The " work towards the day God helps me go free " is your key in understanding . God has to do nothing , you set yourself free when you have total faith in him . That is how it works . You will feel it when you say to God I believe what you have told me in the bible and I trust in you completely and know there is nothing to worry about , I trust you God and know everything will be alright .

Until you get to that will you be free of all your fears and doubt's .

Until you accept Jesus as God , the good Shepard and the fact that he is pure love and you have nothing to fear and following him in thought and prayer daily , will you know peace in your spirit .

Ask yourself this question . Do I believe in God or not ? Then think about it . Look over all things said by God in the bible . Know what God said . Think about it .

Steve
March 18, 2009 12:34 PM

My wife has schizophrenia, but it was a late on-set. She was near 30 before she had her first encounter with the voices. Needless to say, I was not prepared for what has now been over 20 years of fear, anxiety, frustration, hurt, guilt, confusion, disappointment, pain, etc, etc, etc.... Since then, I have found out her grandmother, father, and cousins all have or had the illness. Fortunately we have not had children which to me have been a blessing and a disappointment. Of course I would not want anyone to have this "madness", so it is a blessing we haven't had children.
I believe my wife must be an unusual case, she was a late bloomer to the illness, she has taken all the meds, which really just dull the senses.
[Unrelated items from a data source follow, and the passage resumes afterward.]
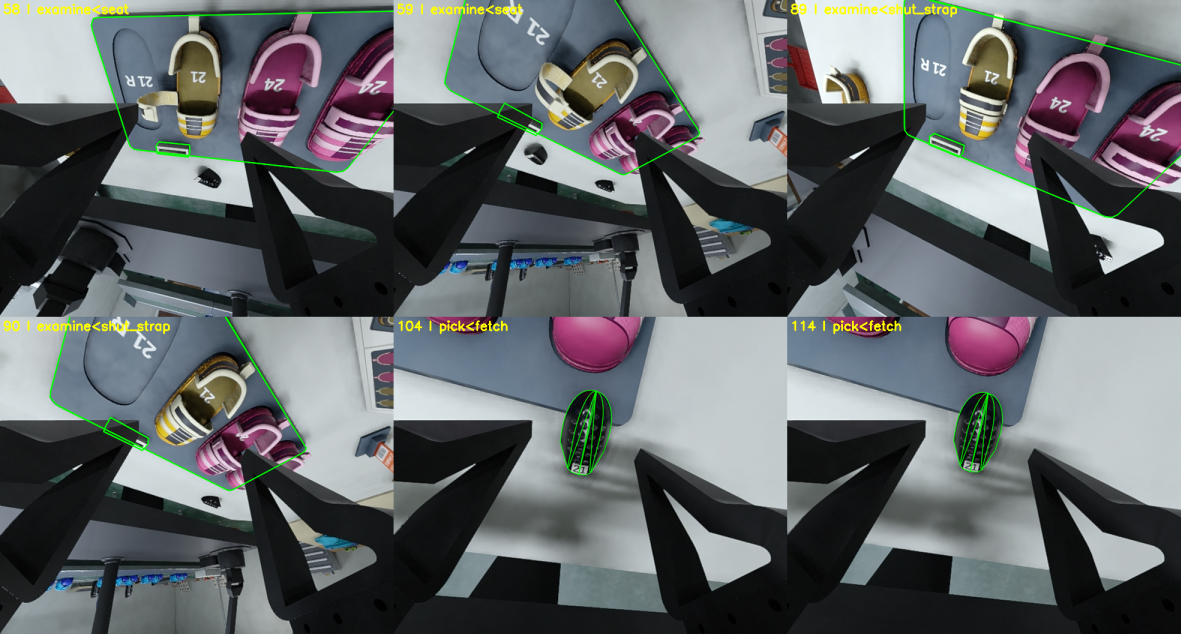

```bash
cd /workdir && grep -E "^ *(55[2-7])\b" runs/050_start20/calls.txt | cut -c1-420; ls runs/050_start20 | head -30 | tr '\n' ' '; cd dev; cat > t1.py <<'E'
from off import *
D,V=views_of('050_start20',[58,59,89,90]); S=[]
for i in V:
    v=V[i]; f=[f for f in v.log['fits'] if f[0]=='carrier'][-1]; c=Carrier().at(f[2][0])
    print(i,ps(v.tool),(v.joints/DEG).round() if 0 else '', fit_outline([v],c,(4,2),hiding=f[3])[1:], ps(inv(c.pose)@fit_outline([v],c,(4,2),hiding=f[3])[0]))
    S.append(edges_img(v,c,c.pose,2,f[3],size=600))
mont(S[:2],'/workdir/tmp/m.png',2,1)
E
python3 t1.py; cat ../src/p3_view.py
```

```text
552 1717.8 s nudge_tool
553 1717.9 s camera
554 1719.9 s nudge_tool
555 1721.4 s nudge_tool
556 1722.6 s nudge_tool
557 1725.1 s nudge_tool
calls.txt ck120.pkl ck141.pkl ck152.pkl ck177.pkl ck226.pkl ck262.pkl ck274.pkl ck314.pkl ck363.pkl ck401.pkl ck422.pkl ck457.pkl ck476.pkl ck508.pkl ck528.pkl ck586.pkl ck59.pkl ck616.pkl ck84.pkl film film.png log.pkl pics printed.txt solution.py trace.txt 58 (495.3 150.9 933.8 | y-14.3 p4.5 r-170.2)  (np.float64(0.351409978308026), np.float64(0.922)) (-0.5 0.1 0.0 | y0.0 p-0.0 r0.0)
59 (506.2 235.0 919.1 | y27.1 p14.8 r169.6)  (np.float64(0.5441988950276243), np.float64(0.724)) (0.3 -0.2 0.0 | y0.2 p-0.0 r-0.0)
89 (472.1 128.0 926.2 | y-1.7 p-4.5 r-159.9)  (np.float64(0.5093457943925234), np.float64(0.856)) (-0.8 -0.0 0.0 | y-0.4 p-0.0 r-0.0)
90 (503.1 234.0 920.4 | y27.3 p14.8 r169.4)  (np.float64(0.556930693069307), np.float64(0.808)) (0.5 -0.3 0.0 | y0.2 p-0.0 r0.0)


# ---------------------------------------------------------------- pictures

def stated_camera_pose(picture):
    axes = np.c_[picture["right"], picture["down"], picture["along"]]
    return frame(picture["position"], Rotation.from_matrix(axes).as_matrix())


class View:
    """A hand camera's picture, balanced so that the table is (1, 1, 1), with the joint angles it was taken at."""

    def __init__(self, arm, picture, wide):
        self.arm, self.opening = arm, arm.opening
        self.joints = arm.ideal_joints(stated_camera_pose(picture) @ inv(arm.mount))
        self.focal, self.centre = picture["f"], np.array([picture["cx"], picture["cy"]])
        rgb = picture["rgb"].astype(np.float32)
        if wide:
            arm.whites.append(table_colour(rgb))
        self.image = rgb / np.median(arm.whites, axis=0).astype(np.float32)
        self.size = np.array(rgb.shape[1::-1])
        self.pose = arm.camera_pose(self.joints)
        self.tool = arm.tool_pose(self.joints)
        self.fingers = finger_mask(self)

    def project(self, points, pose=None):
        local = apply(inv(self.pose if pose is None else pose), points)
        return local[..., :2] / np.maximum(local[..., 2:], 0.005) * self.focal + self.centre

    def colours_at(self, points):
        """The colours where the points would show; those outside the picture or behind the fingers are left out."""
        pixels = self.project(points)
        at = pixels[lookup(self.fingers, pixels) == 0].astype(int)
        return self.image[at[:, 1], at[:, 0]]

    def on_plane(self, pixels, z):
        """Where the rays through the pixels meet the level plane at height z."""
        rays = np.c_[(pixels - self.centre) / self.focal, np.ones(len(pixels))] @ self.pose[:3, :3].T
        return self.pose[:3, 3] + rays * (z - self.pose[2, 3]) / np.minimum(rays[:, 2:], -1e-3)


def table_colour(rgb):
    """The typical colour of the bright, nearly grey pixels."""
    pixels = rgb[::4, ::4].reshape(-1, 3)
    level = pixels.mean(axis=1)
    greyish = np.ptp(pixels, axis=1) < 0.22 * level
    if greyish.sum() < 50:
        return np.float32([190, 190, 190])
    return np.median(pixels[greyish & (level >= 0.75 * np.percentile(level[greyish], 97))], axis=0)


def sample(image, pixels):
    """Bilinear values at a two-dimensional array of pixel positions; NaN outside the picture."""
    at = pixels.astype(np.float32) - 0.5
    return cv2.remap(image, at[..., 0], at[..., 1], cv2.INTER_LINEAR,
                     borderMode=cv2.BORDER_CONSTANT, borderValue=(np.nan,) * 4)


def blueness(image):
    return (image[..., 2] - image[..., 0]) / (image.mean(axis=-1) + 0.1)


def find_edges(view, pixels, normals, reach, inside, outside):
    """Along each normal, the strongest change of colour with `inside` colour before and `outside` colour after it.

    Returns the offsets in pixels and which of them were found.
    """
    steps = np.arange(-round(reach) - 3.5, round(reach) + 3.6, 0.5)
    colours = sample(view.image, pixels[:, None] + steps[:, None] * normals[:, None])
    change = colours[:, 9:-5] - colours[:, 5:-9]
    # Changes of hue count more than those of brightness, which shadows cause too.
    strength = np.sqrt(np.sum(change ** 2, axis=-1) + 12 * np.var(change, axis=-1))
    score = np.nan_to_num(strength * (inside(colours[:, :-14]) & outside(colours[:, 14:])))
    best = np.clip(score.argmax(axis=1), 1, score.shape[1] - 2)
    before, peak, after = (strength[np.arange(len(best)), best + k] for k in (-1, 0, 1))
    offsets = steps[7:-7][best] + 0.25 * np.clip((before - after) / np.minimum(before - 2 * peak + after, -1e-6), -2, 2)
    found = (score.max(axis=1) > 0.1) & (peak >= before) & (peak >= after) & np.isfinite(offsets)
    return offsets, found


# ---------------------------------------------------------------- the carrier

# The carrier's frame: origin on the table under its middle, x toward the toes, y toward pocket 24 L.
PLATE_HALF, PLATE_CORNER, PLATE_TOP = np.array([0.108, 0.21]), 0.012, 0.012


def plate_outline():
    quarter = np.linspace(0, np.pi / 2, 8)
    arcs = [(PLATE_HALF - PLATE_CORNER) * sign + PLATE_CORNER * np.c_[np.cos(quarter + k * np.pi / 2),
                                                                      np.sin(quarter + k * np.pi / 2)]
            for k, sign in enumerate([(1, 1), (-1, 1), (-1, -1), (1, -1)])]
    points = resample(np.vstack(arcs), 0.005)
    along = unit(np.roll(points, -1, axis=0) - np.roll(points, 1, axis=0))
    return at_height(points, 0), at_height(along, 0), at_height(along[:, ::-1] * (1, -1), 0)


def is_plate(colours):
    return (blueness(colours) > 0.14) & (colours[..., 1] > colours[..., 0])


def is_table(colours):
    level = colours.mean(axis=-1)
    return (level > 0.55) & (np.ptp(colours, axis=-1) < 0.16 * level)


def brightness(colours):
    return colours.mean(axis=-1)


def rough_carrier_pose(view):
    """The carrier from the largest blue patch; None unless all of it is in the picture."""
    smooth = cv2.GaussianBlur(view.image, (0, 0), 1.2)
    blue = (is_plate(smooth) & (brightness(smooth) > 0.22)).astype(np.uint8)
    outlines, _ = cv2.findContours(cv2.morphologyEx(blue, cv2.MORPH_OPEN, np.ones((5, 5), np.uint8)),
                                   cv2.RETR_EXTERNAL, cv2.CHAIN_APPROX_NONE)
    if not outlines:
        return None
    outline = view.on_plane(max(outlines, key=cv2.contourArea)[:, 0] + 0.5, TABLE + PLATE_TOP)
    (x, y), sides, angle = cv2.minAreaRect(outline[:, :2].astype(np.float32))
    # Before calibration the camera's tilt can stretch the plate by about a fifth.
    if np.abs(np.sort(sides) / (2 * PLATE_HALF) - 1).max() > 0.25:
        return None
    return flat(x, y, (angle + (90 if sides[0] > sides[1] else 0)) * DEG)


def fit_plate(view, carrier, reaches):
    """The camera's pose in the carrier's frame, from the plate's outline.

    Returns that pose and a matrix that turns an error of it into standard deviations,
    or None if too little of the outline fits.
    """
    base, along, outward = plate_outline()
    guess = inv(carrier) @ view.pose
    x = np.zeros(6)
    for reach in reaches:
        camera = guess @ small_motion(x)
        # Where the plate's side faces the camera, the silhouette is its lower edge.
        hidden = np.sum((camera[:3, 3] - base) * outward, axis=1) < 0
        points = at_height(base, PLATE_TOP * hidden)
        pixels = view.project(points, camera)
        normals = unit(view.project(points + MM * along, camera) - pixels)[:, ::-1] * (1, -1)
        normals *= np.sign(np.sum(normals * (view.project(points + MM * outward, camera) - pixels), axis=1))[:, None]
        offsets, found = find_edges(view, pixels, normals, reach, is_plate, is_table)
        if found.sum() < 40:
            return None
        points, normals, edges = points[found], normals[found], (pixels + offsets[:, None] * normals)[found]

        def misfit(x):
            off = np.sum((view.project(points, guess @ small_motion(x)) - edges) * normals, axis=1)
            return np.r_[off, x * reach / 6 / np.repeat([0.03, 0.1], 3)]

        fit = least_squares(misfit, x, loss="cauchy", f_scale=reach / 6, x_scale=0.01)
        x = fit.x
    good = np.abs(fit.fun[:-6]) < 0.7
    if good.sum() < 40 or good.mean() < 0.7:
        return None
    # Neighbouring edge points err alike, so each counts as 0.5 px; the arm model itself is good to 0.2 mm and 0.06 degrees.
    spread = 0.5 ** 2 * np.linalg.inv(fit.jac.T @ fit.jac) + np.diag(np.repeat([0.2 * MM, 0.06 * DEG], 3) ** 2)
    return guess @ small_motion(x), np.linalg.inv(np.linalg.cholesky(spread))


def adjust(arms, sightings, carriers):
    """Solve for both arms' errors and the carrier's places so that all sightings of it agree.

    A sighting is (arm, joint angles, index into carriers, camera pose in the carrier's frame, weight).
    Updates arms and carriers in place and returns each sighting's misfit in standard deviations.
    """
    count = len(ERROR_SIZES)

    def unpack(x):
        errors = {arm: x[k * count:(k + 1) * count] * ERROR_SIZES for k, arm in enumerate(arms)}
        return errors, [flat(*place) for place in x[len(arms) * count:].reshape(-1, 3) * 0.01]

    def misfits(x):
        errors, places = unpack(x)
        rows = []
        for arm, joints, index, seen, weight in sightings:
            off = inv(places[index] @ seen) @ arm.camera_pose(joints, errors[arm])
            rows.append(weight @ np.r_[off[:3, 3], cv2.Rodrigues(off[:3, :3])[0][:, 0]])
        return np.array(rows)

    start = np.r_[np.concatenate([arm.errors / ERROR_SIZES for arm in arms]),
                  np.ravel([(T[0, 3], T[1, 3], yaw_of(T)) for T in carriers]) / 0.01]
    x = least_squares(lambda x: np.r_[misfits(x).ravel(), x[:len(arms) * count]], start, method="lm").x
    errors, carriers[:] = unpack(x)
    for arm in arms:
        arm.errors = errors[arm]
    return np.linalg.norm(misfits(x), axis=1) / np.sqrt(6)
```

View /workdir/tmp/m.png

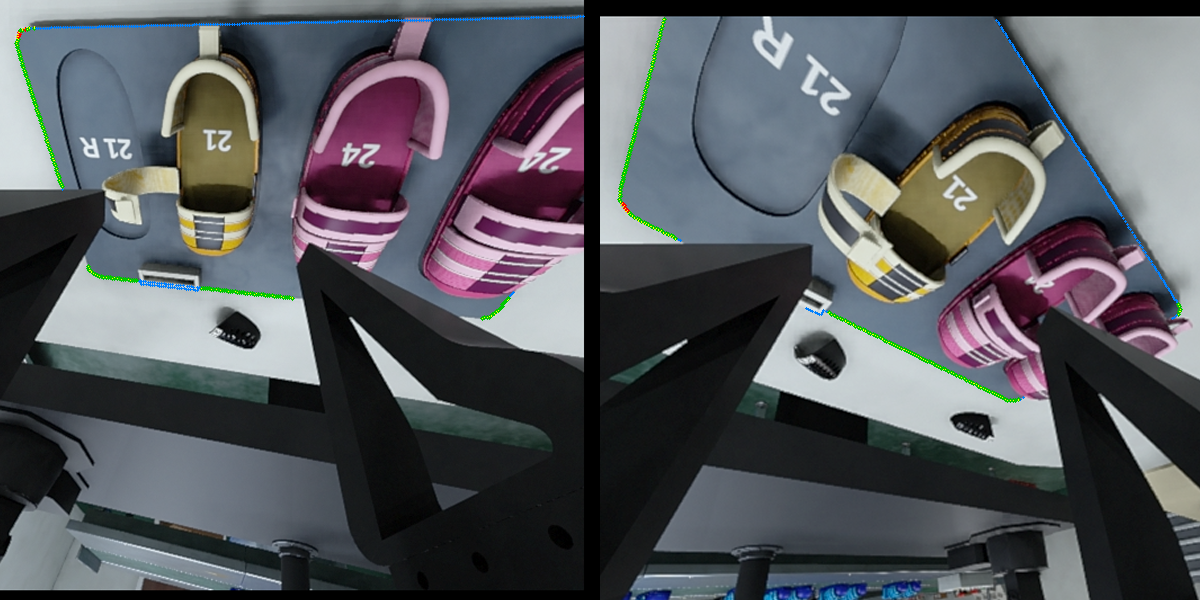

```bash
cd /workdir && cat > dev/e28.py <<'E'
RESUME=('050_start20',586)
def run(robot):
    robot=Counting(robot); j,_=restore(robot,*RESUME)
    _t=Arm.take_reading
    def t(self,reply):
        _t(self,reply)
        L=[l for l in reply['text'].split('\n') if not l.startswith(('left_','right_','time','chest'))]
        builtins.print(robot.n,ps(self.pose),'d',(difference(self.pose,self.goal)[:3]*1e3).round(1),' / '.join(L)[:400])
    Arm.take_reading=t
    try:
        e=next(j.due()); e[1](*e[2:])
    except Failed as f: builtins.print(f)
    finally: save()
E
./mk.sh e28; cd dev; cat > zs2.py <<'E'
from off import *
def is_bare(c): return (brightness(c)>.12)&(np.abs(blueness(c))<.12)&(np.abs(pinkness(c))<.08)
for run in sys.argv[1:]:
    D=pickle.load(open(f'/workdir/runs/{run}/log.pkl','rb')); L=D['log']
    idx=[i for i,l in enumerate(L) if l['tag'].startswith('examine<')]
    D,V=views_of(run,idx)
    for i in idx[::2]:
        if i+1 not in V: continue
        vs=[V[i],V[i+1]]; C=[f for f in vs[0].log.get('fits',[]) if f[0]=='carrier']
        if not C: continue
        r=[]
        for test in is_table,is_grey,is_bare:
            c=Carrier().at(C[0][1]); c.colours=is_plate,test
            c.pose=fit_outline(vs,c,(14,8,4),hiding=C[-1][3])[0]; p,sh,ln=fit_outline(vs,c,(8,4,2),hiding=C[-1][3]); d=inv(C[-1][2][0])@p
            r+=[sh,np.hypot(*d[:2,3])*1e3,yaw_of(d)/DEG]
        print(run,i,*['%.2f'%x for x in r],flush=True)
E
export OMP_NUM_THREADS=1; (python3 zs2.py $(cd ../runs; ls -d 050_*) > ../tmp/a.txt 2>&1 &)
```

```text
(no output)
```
Of course she doesn't think she has a problem, so now she doesn't take anything. She's spent time (multiple stays over the years) in the local psychiatric hospitals for her safety and mine and for "treatment". Since her last stay, Sept of last year, she has changed. She still hears the voices, but she is acting more "normally" than she has in years. Another blessing. Only God's grace has sustained me. I enjoyed Patrick's frank and honest discussion about his family. I can't image having more than one family member with this illness. God bless you Patrick!

Your Name
March 18, 2009 4:33 PM

I believe i suffer from schizophrenia. i am a 31 year old female and i started hearing voices off & on around the age of 21- i am now 31. it has gotten worse b/ i have sprained my wrist resulting in an injury due to a "freak ot" session during my sleep. it's almost like a re-occuring dream but i think there is someone coming into my room and i jumped out of bed in my sleep and fell backwards. so.....my husband & i joke about it- but i freak out off & on from time to time. i don't know if it's stress or environmental that effects this condition more. but i would say its safe to say i suffer from this mentally.....and physically. any input on this? feeling lonely,embarrassed, mis-understood, and possibly in public denial but i know deep down what i truly believe!

Your Name
March 18, 2009 4:46 PM

You seem to see the disease in a different light. I wish my mother would work with me, she gets very upset and thinks sometimes I am against her. I am so exhausted but I love her and want to make things better for her. She refuses her heart medicine and doesn't see there is a problem. She hasn't mentioned hearing the voices lately but at the beginning she heard them one night all night long and we were up with her yelling "I know you hear the music and the people calling my cat" It really is so frustrating, I was told to say that I did hear them just to calm her. I so appreciate your imput on all of this and want to get a copy of your book.